The keening goes on, her hands travelling up and down my body, clasping my flesh, rumpling my clothes, and—God help me!—I hear my own breathing become erratic, need gathering and rippling inside me, wherever her desperate hands grab and pinch.
She hears it too. She hears it, and in a beat, a breath, the blink of an eye, she is upon me, pushing up my skirt, her expression fervent, inflamed, despite her tears falling, dribbling down her round cheeks and chin and splashing on to me, and in the deranged, disjointed intensity of the moment, I think: We make our own rain.
I’m wet for her. Of course, I am. Even so, she pauses, the calloused pads of her fingers against my aching sex, her brows knitted together, trying to formulate the question, the password we have agreed on, and I make a weird croaking sound, drawing her to me, my head nodding yes, yes, yes.
She bites into my shoulder as she enters me and I arch my back to meet her, take her, deeper—yes.
One of us is s
obbing—I don’t know; both of us are making strange, gravelly noises, like beasts, like not-quite-humans or larger-thans. I run the edgy, uneven nails of my remaining hand over the naked skin of her back, and she responds in kind, driving into me, the flat of her palm slamming wetly against me, her tears falling, her teeth close to drawing blood. And somewhere, somehow, I am hazily aware that in another life, another time, I would be shocked, sickened—the doctor, the fastidious physician with her vinyl gloves, her heels clicking as she heads down the corridor from her office, click clock, click clock. “It’s nearly midnight, Dr James—don’t you have anywhere else to be?” My shift…ended…
The force of my orgasm makes us both howl like rabid dogs, like abandoned children—pain and exultation, terror and ecstatic enjoyment—I can’t tell. I can’t…just that I am Dimanche, here, now. I am not Dr James.

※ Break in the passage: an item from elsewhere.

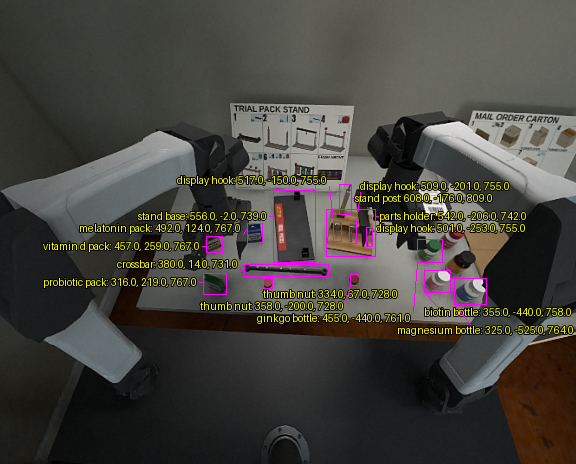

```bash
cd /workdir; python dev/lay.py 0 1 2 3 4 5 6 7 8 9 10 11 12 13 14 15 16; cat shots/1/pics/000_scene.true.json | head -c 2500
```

I cling wildly to Ren and she closes her arms around me, repeating the same monotone message, over and over, until at last I hear. “No sleep. No sleep.”
“TELL ME.”
We are sitting by the fire after our tea, huddled together, Chien resting his chin on Ren’s knee, his hindquarters pressed up against me. She is kneading the small of my back, her hand under my jacket, drawing lazy circles around the fused vertebrae of my sacrum. It feels so good, so soothing, I would purr if I could; instead, I drag my fingers through Chien’s shaggy coat, paying it forward.
Ren nods slowly. She knows—of course she knows—what I am referring to; she’s anything but dim-witted. She rubs her lower lip against her upper teeth.
“Maman,” she says finally, the licks and sparks of the fire reflected in her eyes. “Maman laugh—” She slaps her thigh and nods towards Maman’s corner. “—sleep.”
“First laugh?” I put my hand on her right thigh. “Then sleep?” I place it on her left.
Her head falls forward. Her shoulders hunch.
“Oh, Ren,” I touch her face, her jaw, her chin, until she looks up at me again. “Maman didn’t d— She didn’t fall asleep from laughing. I don’t know why, but I can promise you, it wasn’t from laughing. It’s a good thing when people laugh.”